There’s more to say, but this is enough to get the conversation going.

• garrett says:

Well, yes, that establishes that $a$ is related to an amplitude, $\psi$, but IS $a$ an amplitude? I’m not sure of this, but I think $a$ is always used as a probability. It’s normalized as a probability:

$\int_X a dx =1$

And it’s used to compute expected values as a probability:

$ = \int_X a A dx$

For $a$ to be a probability amplitude, and not a probability, I think it’s necessary that it be used to compute a probability as $p = a^* a$. Is this ever the case?

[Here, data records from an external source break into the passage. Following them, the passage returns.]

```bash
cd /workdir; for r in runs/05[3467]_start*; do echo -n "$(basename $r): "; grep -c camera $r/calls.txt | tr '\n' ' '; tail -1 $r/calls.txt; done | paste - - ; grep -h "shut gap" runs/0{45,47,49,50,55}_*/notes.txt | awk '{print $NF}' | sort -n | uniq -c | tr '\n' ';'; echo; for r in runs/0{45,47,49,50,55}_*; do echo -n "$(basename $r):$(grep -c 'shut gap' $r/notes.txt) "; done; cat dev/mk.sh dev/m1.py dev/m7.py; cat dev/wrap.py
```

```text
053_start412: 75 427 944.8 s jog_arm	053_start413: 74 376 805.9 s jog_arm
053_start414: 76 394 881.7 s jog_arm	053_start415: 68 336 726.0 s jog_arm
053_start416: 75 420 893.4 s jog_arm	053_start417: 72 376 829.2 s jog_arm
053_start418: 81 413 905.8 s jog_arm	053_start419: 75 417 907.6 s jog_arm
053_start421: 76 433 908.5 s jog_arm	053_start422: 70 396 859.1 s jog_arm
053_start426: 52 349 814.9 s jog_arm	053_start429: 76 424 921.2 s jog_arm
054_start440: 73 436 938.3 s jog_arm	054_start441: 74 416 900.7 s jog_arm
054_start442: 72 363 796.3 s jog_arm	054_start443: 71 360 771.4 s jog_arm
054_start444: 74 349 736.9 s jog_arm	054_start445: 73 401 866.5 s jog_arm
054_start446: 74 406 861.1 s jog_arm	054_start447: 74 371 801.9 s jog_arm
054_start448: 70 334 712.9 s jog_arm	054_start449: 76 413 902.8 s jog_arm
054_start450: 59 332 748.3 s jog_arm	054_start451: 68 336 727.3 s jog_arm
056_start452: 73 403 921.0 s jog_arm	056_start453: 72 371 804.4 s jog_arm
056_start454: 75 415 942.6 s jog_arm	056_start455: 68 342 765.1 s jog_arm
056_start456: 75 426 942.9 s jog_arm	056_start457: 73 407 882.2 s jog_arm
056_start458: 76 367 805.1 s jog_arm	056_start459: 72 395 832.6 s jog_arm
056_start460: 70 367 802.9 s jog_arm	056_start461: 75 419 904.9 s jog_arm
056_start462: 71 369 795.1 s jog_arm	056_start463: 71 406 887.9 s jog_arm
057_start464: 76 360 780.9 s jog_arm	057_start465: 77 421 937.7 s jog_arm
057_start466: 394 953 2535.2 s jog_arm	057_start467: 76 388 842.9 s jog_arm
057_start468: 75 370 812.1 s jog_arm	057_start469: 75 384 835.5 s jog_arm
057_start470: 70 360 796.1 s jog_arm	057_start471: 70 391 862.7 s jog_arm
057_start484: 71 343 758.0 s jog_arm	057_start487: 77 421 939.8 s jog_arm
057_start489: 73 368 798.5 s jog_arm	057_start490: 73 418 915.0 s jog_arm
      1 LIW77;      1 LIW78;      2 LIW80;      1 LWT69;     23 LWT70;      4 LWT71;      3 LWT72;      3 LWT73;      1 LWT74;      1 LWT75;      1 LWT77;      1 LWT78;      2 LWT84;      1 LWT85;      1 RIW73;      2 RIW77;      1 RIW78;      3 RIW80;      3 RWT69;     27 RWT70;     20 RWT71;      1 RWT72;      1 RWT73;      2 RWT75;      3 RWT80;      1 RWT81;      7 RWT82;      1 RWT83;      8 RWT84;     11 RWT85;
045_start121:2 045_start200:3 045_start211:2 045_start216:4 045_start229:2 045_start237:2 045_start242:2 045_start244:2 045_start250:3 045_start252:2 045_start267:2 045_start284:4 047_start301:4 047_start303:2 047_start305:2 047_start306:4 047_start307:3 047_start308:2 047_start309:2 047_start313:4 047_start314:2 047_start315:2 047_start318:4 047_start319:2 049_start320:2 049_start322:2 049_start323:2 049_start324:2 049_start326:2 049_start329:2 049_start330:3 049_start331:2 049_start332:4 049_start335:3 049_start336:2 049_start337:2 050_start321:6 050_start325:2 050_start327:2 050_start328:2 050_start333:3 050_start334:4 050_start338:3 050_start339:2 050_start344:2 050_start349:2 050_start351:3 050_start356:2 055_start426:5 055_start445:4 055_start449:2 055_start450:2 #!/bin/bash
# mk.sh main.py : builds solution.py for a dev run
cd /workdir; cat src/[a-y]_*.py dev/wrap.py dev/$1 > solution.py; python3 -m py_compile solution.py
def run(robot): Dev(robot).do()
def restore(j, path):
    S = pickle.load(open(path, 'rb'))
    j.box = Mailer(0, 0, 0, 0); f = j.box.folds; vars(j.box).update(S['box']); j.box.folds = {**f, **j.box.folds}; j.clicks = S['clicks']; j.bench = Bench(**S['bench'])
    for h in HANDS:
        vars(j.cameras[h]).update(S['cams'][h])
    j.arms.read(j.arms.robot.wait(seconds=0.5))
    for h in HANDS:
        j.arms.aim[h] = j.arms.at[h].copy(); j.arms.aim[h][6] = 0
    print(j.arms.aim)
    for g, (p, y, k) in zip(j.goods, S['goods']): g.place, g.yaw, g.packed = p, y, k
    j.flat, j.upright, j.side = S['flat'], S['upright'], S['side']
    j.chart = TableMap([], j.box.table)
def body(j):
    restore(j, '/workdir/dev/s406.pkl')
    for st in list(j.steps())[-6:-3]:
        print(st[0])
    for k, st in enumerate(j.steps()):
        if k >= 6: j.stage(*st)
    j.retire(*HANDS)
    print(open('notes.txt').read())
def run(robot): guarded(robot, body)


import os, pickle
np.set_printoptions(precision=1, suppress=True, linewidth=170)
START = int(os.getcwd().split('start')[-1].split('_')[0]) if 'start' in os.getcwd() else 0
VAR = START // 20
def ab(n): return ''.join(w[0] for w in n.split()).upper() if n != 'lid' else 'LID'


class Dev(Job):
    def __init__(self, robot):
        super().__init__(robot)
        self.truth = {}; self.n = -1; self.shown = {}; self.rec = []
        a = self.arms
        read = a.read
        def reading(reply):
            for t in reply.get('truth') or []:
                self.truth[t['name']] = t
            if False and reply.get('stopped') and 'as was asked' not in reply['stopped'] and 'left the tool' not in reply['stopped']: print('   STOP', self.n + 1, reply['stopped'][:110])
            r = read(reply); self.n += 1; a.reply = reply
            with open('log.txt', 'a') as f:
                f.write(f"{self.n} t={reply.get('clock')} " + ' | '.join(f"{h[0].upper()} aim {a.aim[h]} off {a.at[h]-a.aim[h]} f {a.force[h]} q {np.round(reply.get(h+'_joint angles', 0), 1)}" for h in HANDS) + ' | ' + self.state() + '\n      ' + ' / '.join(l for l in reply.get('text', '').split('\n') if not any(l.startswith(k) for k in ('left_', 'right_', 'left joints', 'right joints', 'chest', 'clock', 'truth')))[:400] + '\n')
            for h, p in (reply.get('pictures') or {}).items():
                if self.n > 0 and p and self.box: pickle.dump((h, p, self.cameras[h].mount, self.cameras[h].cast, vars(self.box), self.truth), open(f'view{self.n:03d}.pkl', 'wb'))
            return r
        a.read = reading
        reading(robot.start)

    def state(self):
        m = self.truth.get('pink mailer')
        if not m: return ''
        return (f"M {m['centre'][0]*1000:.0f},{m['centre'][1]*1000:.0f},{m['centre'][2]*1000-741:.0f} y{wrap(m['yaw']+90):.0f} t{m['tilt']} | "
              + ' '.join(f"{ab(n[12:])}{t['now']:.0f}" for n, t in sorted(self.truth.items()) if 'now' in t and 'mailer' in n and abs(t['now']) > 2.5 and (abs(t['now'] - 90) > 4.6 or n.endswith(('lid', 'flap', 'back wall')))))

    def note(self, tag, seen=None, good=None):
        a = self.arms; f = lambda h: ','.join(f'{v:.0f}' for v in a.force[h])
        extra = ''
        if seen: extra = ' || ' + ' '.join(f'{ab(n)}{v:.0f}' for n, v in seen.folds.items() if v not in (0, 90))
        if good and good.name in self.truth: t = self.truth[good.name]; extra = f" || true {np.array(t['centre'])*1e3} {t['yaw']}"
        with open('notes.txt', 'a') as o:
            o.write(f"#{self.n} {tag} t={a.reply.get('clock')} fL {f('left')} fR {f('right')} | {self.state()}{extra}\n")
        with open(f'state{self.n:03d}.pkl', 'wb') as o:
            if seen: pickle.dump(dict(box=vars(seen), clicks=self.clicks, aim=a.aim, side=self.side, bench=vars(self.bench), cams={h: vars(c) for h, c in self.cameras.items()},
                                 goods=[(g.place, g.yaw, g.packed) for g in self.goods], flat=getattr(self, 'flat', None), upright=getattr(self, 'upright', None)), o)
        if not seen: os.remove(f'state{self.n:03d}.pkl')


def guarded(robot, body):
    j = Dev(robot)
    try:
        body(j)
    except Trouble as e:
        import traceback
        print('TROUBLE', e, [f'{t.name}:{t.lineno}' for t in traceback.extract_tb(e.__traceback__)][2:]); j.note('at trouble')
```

Maybe we need a new word for a generalized probability that can be complex?

• John Baez says:

I figure: if the complex number $a(q)$ associated to a path $q$ were a probability density and we integrated it over the set of paths from one spacetime point to another, we’d get the probability of going from the first point to the second. But we don’t: we get the amplitude of going from the first point to the second. So I feel fine calling $a(q)$ an amplitude density, or amplitude for short.

I don’t mind you calling it a complex probability, though.

I completely agree that there’s something remarkable about how we normalize $a(q)$, not by requiring that the integral of $|a(q)|^2$ equal 1, but by requiring that the integral of $a(q)$ equal 1.

This is something I want to understand. Of course this is needed for Wick rotation—the replacement of time by imaginary time, reinterpreted as $i$ times inverse temperature—to relate amplitudes in quantum mechanics to probabilities statistical mechanics. But I want to understand the ‘deep inner meaning’ of Wick rotation. That’s what this ‘quantropy’ work is about.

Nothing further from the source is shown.